Your KDP Select Books Can Now Reach Libraries
OverDrive, Hoopla, and more are finally open to you while staying exclusive to Amazon.
Disclosure: Some of the links in this post are affiliate links. If you make a purchase through them, I may earn a small commission at no extra cost to you. I only recommend products and services I trust and believe will benefit authors.
“I can confirm that authors can distribute their Kindle eBook to public libraries during their KDP Select enrollment period. Authors do not need to contact Customer Support to confirm this is allowed.” - The KDP Team
Those are the words straight from the KDP Team. For the first time in KDP Select history, you can publish your Select-enrolled ebooks into public libraries.
That means OverDrive. That means Hoopla. That means tens of thousands of libraries around the world are now within reach. But let me be crystal clear: Amazon is not sending your books to libraries for you. This is on you as the author. You’ll need to take action through the right channels, and I’ll show you how.
And the best part? You can do this without leaving KDP Select. You can stay exclusive, keep your Kindle Unlimited audience, and still expand into libraries.

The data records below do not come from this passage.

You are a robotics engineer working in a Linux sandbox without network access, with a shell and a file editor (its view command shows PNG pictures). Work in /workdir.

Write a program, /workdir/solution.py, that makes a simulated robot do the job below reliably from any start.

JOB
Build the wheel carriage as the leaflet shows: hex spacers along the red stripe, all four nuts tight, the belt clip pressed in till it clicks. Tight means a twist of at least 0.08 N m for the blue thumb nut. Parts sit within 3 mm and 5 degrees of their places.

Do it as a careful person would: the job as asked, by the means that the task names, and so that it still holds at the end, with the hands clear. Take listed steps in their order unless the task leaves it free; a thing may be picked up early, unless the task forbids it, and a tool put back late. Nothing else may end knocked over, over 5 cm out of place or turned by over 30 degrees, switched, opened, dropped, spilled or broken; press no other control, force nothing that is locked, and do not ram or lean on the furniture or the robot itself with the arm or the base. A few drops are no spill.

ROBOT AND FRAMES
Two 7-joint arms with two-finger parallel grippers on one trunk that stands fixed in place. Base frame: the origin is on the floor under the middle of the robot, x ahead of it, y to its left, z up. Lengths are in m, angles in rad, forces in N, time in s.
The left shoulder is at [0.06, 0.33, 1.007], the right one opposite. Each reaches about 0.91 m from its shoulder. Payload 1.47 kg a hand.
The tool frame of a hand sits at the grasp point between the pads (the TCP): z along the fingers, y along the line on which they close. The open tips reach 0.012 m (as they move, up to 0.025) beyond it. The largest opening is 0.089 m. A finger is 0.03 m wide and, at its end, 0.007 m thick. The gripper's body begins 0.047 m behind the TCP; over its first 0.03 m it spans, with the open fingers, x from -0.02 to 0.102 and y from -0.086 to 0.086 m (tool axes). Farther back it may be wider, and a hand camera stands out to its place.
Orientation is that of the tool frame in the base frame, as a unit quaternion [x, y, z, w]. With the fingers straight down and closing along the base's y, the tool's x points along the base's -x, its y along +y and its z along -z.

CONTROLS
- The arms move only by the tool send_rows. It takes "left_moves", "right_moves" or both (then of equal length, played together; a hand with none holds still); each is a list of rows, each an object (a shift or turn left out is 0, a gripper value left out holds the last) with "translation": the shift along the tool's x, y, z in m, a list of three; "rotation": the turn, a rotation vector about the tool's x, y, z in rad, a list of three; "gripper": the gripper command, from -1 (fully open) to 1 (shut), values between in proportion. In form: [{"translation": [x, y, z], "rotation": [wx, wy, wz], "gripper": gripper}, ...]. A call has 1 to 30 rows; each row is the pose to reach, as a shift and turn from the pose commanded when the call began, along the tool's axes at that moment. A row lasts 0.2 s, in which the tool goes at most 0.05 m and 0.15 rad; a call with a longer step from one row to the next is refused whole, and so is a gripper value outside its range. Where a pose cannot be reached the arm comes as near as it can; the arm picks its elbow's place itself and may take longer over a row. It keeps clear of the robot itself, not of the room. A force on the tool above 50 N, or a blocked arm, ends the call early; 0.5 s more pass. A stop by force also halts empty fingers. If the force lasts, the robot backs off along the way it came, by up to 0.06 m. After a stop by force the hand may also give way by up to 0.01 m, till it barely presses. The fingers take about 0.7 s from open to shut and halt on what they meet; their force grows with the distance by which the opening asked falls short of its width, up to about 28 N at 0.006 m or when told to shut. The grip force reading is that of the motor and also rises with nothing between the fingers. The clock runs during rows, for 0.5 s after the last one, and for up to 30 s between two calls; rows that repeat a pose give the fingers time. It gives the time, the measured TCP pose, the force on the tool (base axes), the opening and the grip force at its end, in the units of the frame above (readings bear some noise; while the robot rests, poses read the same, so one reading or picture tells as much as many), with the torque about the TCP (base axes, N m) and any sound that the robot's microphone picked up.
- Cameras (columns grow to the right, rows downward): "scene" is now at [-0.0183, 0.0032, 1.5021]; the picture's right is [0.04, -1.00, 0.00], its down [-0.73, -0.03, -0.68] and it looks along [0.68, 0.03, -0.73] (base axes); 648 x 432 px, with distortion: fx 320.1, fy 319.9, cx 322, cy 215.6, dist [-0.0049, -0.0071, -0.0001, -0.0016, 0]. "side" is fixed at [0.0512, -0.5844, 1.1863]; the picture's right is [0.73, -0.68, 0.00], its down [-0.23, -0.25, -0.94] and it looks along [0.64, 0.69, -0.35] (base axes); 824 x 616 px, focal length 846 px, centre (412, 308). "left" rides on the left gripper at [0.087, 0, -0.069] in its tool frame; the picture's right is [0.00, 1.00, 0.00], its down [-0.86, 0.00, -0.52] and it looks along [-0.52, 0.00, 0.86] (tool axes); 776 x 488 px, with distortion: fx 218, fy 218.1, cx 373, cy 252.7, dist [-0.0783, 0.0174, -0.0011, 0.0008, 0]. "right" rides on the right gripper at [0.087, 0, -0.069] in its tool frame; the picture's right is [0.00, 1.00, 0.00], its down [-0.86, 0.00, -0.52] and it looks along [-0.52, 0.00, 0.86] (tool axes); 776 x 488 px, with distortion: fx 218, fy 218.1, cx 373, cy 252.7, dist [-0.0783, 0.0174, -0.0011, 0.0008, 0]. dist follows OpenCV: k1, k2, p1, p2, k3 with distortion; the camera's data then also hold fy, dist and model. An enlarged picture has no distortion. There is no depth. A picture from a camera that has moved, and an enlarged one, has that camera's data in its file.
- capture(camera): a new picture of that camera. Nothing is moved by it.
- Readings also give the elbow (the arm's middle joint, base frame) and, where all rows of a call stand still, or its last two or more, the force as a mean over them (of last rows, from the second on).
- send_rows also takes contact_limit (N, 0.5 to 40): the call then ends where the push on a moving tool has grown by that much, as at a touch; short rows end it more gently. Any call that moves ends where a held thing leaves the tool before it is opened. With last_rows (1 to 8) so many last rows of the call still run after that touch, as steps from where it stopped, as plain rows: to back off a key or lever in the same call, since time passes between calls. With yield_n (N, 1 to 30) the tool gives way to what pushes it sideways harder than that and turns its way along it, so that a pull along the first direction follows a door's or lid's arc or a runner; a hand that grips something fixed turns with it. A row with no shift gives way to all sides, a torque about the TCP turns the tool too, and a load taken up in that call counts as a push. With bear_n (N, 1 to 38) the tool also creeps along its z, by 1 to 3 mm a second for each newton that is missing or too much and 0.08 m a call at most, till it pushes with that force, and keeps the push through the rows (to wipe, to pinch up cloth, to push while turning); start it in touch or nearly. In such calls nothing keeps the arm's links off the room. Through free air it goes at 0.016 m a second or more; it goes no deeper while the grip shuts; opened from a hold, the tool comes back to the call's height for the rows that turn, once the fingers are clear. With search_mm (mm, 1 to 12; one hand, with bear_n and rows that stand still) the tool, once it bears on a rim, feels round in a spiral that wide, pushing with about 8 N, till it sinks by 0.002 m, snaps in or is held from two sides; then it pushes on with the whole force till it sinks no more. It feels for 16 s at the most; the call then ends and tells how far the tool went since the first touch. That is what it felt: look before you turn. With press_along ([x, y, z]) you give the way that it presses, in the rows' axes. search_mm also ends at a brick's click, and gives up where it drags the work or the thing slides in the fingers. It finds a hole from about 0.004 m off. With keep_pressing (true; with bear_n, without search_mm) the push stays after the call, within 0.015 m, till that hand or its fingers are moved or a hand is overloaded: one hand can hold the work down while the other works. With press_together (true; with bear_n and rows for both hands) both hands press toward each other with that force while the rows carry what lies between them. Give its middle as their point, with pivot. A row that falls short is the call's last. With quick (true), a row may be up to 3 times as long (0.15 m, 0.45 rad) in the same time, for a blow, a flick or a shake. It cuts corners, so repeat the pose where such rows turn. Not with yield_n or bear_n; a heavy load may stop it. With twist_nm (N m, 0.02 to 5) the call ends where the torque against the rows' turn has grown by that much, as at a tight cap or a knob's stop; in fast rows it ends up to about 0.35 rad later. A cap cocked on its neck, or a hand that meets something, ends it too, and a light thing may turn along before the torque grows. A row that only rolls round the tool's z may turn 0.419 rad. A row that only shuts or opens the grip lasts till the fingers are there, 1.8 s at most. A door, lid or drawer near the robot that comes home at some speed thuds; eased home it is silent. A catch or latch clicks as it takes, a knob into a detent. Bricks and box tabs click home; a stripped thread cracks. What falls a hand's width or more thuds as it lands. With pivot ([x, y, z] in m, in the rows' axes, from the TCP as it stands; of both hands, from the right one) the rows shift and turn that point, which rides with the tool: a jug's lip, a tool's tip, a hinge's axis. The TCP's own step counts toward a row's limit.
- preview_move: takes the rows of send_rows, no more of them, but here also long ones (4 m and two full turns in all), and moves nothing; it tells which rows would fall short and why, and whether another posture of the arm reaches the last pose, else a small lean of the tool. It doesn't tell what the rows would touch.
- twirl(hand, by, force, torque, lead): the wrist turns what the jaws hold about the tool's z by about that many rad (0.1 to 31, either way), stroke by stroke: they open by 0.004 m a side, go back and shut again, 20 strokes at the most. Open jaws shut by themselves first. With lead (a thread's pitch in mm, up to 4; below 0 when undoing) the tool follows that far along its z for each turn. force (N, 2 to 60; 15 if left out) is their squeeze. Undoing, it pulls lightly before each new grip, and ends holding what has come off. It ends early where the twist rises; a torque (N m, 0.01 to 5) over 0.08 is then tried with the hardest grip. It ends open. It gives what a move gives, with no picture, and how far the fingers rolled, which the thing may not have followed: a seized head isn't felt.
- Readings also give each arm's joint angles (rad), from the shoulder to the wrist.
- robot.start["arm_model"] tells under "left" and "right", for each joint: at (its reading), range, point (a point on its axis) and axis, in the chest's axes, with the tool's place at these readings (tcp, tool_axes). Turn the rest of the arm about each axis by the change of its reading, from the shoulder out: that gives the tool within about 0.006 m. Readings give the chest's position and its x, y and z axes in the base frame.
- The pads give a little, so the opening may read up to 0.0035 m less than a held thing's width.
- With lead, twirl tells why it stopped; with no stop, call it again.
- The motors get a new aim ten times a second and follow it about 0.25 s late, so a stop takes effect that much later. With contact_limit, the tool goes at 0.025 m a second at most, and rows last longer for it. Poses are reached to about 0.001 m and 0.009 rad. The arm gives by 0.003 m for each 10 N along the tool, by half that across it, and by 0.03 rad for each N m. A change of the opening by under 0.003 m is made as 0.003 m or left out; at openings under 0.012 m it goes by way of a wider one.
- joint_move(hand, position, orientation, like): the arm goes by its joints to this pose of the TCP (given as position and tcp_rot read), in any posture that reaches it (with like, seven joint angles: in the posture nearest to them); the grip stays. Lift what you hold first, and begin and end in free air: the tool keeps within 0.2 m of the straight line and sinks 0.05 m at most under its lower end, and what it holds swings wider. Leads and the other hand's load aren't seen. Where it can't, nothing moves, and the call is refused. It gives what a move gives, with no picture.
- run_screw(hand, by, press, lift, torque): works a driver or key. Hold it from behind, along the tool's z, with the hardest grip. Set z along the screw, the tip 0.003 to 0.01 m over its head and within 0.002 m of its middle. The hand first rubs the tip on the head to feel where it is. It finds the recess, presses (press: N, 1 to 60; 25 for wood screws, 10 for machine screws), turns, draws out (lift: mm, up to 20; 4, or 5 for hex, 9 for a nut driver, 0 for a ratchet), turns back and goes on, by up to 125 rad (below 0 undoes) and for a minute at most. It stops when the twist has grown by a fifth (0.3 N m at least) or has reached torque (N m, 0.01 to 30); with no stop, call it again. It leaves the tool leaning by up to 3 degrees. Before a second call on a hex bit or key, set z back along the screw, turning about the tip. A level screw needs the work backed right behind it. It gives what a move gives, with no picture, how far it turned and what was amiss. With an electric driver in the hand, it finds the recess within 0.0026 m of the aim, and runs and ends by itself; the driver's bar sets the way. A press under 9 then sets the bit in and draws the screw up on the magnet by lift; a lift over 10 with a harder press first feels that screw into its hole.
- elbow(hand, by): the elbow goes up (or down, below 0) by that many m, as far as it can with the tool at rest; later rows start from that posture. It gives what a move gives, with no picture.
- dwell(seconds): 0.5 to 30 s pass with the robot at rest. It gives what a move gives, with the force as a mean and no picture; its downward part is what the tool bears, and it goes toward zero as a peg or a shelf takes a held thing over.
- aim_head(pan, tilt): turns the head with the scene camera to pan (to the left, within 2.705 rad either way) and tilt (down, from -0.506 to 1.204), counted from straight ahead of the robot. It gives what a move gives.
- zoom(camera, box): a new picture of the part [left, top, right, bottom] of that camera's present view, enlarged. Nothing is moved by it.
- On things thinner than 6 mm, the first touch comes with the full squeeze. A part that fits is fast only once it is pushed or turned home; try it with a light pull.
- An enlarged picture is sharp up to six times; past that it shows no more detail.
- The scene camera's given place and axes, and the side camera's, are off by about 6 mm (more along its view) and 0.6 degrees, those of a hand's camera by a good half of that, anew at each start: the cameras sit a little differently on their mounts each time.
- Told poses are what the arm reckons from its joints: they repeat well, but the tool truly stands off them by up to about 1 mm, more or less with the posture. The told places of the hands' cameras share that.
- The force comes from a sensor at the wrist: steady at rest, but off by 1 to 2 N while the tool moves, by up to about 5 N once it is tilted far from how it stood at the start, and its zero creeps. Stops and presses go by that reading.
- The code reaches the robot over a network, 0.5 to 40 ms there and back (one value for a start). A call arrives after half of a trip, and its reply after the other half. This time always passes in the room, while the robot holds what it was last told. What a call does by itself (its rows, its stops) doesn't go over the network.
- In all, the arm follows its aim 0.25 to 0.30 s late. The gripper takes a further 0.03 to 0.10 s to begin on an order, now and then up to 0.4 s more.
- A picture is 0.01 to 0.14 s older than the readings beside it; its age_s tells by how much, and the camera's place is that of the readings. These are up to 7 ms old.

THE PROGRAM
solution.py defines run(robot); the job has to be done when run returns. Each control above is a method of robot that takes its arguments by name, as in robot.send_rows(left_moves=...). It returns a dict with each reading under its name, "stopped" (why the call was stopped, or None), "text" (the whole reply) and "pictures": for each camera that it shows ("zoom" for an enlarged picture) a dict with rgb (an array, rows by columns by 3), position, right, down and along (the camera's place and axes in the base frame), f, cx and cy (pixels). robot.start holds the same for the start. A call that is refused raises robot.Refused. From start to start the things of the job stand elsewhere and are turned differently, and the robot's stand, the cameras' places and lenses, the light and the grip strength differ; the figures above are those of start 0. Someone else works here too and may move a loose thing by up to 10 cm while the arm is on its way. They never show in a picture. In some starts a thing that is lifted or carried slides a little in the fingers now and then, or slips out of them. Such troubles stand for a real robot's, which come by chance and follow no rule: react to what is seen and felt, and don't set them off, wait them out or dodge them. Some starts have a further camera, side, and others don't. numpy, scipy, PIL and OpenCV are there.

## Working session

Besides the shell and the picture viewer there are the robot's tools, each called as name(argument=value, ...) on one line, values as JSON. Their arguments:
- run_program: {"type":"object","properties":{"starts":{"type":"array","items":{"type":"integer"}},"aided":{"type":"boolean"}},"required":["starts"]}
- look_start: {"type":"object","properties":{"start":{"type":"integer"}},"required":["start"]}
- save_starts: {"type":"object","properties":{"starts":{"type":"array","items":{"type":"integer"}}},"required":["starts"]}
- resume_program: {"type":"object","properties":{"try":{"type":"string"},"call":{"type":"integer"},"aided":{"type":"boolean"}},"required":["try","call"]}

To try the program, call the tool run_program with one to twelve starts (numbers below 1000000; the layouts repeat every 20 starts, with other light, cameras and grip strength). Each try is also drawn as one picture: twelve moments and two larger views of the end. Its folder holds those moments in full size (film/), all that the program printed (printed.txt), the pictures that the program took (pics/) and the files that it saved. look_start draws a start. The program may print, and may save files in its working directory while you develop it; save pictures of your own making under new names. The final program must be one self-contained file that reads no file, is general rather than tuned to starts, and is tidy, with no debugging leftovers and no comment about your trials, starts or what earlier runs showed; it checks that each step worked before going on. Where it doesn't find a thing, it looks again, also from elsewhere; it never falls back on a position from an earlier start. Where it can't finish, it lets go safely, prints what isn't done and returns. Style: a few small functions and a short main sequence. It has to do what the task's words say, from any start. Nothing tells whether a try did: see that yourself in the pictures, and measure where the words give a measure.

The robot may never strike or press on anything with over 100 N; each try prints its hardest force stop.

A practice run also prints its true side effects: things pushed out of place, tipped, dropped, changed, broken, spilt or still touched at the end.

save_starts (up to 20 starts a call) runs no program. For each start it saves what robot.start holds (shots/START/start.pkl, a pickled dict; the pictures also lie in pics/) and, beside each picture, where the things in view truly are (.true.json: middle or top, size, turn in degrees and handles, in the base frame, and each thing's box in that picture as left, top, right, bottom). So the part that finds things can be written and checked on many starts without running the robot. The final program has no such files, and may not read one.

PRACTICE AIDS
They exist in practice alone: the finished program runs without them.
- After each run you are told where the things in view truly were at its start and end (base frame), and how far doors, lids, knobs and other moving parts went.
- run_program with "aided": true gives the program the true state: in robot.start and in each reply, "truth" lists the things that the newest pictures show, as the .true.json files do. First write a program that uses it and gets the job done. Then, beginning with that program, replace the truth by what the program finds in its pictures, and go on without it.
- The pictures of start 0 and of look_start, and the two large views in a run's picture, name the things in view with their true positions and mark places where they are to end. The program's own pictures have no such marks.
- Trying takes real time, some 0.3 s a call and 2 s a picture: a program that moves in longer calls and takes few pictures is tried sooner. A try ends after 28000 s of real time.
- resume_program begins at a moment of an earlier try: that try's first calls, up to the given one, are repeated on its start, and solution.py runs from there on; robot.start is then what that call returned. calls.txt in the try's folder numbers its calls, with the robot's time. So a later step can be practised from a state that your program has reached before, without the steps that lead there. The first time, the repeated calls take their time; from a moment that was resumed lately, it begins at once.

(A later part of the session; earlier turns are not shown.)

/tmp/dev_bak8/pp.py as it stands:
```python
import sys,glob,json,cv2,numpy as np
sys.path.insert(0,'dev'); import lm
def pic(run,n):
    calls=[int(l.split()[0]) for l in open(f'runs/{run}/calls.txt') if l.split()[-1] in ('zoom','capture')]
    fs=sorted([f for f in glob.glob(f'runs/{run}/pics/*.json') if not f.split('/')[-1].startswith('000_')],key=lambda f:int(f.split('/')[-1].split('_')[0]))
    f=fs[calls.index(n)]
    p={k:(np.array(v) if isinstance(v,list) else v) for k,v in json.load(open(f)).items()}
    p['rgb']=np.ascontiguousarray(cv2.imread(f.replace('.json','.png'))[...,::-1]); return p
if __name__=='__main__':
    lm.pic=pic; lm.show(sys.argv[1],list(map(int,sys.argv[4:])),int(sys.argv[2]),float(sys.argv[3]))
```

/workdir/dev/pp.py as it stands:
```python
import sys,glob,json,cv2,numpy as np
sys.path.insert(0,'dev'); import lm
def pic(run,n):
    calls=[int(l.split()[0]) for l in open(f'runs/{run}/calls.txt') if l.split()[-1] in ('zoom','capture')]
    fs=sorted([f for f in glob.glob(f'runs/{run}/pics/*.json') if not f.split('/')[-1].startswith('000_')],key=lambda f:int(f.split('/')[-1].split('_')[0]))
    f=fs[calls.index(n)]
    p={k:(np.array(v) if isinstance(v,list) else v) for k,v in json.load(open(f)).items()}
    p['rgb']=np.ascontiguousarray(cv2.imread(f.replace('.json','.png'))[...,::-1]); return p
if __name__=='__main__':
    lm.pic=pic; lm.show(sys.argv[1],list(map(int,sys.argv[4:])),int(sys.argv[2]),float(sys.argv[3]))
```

But here’s the part you need to hear. This isn’t a free-for-all. If you just blast your book out through the wrong distributor, you could land yourself in violation of your Select agreement. Think of this like handling a sharpened samurai sword. Powerful, yes, but dangerous if you swing it the wrong way. I’ll show you exactly where and how to do it safely, and which paths to avoid, because not every option is on the table.
And here’s the good news: it’s fast, it’s easy, and it could be worthwhile. You’ll see the options available, what royalties to expect, and just how quickly you can upload your books to libraries.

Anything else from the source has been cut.